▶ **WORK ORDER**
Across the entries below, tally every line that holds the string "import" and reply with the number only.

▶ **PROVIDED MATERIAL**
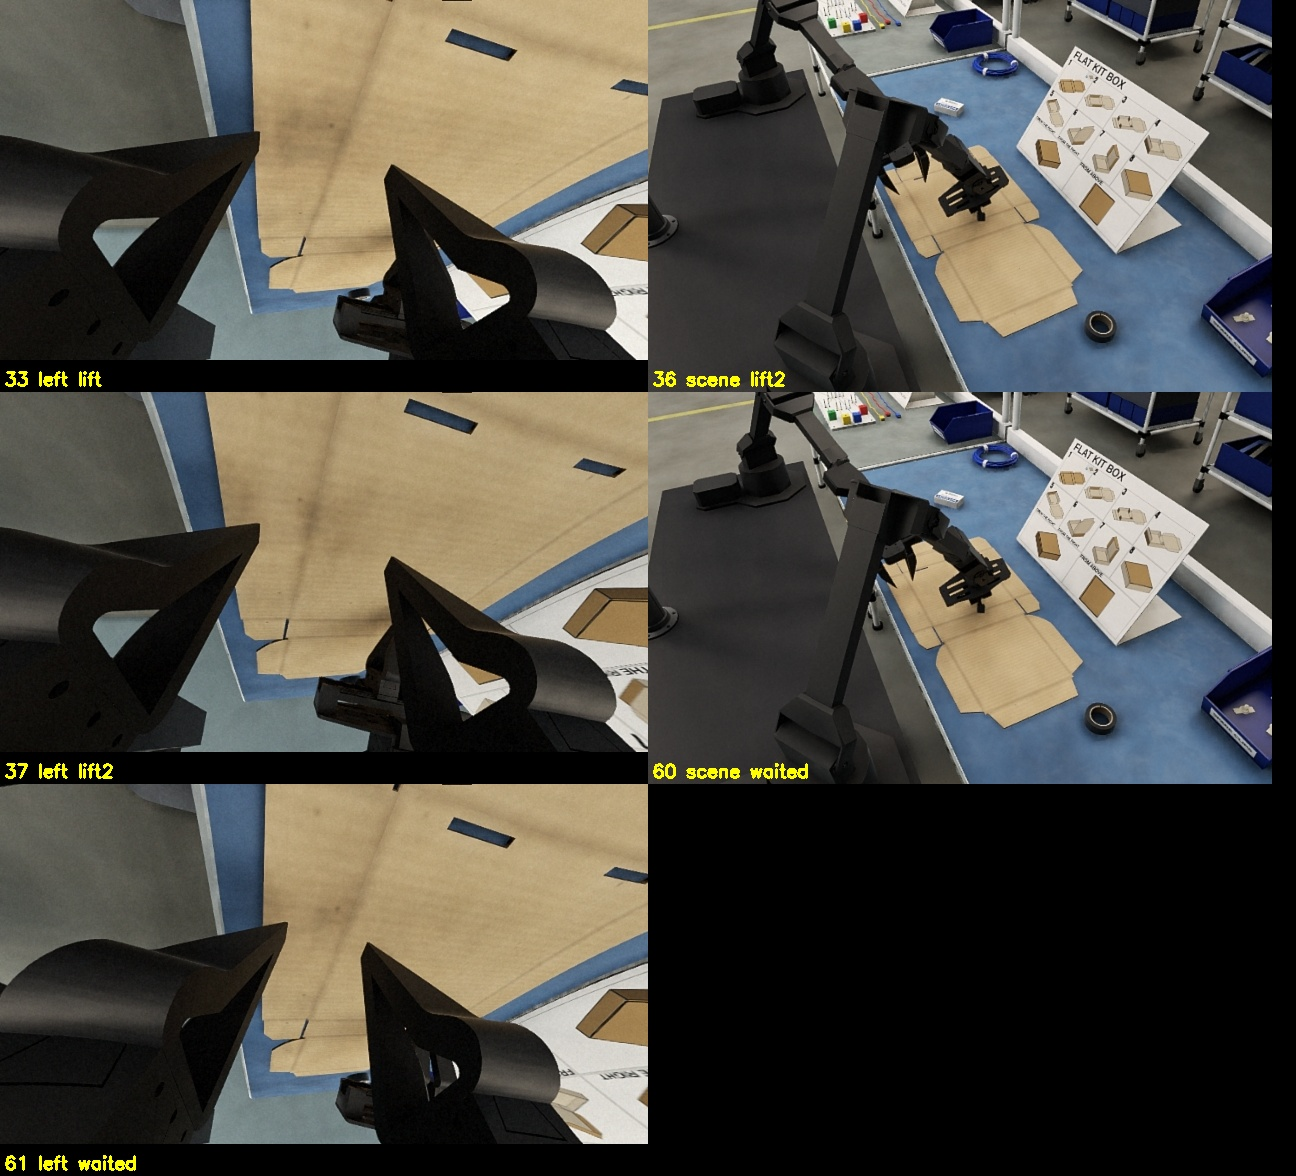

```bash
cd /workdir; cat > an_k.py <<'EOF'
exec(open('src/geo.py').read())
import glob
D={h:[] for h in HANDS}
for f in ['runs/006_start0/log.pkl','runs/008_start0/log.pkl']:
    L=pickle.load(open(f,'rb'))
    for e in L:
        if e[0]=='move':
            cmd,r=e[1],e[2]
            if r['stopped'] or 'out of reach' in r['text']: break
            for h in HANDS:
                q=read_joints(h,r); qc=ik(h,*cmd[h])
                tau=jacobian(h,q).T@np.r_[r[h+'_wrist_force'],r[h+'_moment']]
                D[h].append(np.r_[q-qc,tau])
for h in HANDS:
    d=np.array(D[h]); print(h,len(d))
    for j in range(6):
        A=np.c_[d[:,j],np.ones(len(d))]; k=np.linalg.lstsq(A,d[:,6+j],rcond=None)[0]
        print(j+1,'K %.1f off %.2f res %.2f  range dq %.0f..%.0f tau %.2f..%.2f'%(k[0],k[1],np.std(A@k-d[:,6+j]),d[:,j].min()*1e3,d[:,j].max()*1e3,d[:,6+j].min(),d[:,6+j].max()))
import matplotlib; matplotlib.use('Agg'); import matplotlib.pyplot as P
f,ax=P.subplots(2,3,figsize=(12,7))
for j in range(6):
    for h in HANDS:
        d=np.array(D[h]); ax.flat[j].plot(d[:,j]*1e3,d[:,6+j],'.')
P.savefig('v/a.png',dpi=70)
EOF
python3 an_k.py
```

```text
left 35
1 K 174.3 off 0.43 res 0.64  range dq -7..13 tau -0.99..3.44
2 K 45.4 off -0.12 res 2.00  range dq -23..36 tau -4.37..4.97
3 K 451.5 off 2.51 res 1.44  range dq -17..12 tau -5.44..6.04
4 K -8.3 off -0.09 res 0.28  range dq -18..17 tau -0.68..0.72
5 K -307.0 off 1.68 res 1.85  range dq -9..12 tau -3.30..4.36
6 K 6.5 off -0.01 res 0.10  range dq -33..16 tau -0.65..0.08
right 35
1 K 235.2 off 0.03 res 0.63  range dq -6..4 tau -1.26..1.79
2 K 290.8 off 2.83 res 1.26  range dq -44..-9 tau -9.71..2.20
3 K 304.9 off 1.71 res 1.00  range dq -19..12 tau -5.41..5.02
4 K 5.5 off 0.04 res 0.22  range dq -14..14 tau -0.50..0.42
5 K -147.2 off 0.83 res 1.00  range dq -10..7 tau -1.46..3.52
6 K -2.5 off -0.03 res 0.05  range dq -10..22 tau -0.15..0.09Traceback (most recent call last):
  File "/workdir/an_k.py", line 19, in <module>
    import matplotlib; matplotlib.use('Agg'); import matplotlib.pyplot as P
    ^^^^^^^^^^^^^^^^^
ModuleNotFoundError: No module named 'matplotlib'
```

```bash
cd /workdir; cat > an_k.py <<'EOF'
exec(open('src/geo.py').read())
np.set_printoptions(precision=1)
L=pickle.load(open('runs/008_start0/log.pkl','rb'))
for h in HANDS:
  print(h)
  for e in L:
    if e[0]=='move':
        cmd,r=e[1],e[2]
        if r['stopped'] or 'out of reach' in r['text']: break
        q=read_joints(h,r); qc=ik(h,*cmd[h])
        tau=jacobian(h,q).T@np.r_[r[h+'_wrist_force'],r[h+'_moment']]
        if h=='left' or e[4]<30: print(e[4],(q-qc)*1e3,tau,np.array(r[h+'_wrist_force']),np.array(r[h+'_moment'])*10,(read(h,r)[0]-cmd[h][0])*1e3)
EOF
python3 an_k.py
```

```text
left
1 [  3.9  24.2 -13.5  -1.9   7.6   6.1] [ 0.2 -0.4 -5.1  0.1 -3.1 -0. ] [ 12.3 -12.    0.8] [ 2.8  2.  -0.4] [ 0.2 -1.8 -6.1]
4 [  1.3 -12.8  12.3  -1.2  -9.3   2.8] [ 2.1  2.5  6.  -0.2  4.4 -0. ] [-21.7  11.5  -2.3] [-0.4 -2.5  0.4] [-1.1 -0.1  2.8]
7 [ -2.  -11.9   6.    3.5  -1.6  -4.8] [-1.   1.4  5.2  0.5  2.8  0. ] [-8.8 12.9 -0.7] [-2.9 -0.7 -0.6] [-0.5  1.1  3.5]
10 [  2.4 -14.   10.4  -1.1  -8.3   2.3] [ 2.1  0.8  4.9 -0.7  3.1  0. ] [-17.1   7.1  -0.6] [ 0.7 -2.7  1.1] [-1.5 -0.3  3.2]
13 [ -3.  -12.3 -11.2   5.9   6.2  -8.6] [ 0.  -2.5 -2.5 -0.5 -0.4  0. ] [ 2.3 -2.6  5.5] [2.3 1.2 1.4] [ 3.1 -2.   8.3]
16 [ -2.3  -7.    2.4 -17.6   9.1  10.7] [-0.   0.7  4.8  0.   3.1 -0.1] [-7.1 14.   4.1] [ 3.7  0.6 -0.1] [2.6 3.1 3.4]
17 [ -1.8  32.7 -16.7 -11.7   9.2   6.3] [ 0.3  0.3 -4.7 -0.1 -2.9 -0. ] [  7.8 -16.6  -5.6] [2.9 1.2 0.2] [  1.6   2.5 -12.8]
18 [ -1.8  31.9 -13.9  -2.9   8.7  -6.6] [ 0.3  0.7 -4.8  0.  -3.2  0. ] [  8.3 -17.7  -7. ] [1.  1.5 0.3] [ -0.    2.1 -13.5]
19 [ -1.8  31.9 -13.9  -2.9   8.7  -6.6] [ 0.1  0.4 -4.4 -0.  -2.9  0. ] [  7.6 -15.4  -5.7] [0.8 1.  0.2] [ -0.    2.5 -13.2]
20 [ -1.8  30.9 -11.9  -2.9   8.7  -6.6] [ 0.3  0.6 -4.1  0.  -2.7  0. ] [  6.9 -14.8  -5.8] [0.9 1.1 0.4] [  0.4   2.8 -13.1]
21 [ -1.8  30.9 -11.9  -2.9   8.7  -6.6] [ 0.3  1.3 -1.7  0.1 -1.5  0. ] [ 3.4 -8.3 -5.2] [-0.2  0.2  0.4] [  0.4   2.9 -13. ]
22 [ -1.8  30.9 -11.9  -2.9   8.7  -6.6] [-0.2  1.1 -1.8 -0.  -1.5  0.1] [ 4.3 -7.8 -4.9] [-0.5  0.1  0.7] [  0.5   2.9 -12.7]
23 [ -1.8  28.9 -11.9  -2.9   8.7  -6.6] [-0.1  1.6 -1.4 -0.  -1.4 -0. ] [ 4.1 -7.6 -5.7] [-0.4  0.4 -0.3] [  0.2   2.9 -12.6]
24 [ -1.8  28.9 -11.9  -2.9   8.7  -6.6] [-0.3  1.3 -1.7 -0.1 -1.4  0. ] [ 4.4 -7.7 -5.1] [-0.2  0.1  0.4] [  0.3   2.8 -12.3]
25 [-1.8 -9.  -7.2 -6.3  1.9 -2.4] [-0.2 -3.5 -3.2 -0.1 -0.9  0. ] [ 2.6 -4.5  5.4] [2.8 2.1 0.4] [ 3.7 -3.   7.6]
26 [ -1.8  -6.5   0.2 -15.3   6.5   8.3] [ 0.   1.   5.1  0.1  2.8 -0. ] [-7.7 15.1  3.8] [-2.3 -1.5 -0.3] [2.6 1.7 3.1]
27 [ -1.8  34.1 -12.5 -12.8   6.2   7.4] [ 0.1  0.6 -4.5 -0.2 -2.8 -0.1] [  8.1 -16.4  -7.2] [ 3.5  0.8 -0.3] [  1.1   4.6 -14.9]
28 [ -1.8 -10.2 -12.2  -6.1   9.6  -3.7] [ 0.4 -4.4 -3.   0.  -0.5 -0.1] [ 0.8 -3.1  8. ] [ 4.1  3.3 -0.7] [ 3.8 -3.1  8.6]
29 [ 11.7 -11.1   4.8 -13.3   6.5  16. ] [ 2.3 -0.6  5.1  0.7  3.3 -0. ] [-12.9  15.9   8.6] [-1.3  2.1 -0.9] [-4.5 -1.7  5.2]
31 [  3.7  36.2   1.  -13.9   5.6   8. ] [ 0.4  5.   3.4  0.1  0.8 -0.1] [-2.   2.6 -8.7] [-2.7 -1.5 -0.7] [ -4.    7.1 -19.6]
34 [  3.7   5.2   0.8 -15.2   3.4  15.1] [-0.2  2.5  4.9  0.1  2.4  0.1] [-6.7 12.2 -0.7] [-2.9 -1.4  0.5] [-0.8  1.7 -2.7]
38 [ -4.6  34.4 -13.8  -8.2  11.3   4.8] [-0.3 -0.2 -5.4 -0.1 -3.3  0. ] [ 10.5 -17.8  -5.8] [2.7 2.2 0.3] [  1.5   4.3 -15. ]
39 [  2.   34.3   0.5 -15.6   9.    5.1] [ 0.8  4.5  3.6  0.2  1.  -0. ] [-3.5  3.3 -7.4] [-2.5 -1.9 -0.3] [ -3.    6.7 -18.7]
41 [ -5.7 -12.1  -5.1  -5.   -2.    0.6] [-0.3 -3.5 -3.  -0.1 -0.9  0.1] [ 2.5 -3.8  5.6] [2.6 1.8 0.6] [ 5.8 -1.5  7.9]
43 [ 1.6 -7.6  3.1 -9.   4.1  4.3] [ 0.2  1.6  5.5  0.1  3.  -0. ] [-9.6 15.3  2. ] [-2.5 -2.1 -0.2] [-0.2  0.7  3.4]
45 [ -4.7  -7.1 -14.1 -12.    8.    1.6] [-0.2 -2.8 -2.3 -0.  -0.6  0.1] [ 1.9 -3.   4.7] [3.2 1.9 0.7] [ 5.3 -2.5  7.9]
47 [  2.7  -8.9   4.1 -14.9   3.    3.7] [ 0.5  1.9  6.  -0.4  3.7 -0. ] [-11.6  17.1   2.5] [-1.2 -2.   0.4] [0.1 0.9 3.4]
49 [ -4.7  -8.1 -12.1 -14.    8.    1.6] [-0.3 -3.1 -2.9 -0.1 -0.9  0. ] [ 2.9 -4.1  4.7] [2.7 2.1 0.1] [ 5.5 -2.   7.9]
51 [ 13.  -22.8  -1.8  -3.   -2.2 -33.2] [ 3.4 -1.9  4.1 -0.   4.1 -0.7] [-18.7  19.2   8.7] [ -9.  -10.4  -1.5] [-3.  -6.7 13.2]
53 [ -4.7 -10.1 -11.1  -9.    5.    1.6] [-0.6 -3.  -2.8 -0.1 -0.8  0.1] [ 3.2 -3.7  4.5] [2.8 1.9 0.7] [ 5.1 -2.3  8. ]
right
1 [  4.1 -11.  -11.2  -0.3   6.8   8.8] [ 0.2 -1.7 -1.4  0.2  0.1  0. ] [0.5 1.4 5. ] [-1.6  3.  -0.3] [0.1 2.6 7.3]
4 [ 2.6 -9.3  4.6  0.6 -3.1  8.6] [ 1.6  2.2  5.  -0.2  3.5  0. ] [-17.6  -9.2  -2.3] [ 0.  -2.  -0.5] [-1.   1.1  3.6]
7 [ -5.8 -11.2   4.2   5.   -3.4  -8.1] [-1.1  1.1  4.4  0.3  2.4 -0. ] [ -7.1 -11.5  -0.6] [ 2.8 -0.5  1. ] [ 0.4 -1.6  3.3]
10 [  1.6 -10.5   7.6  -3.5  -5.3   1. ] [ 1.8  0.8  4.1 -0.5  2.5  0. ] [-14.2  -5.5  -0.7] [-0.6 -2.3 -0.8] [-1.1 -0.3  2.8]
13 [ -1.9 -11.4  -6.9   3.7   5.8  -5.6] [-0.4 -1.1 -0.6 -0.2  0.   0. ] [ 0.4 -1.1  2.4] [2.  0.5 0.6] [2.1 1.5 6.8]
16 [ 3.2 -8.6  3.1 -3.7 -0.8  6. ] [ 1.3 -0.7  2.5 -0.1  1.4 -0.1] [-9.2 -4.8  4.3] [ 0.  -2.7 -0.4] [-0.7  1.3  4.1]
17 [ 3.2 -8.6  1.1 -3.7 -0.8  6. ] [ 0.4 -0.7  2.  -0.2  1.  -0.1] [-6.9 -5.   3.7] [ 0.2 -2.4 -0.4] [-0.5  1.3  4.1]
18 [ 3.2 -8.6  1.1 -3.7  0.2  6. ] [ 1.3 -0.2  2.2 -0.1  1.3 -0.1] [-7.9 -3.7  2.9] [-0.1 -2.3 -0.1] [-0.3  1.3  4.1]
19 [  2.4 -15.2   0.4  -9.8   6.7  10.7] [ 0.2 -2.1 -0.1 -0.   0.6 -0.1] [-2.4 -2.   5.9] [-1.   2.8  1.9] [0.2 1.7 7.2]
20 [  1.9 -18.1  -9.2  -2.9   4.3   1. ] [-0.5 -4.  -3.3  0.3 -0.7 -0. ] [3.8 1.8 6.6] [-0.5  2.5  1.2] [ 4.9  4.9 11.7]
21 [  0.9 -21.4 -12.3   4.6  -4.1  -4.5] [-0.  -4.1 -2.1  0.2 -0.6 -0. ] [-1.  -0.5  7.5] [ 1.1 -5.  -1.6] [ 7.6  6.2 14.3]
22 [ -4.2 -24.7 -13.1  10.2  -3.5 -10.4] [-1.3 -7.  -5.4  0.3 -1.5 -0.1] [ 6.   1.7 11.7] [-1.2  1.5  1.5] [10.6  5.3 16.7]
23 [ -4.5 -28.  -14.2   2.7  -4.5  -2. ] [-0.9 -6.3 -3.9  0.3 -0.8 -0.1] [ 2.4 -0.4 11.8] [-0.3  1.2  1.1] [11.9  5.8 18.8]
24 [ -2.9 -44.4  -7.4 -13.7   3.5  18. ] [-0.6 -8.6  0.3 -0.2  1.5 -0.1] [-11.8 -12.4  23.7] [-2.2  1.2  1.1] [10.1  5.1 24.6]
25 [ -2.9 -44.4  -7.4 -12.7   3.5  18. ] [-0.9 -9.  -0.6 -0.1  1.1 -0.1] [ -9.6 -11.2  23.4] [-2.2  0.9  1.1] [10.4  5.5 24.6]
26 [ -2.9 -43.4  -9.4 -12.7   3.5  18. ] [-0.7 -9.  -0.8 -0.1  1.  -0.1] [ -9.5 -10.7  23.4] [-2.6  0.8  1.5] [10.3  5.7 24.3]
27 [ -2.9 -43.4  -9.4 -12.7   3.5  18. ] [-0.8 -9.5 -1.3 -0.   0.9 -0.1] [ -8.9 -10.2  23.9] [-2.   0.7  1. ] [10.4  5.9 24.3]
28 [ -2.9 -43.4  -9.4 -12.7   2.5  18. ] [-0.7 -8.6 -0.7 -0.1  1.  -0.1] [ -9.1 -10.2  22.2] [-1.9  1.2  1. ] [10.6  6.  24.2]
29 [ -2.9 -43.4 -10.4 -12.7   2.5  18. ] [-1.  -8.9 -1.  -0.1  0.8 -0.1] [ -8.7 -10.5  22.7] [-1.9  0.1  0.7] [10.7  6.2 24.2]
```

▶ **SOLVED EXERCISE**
3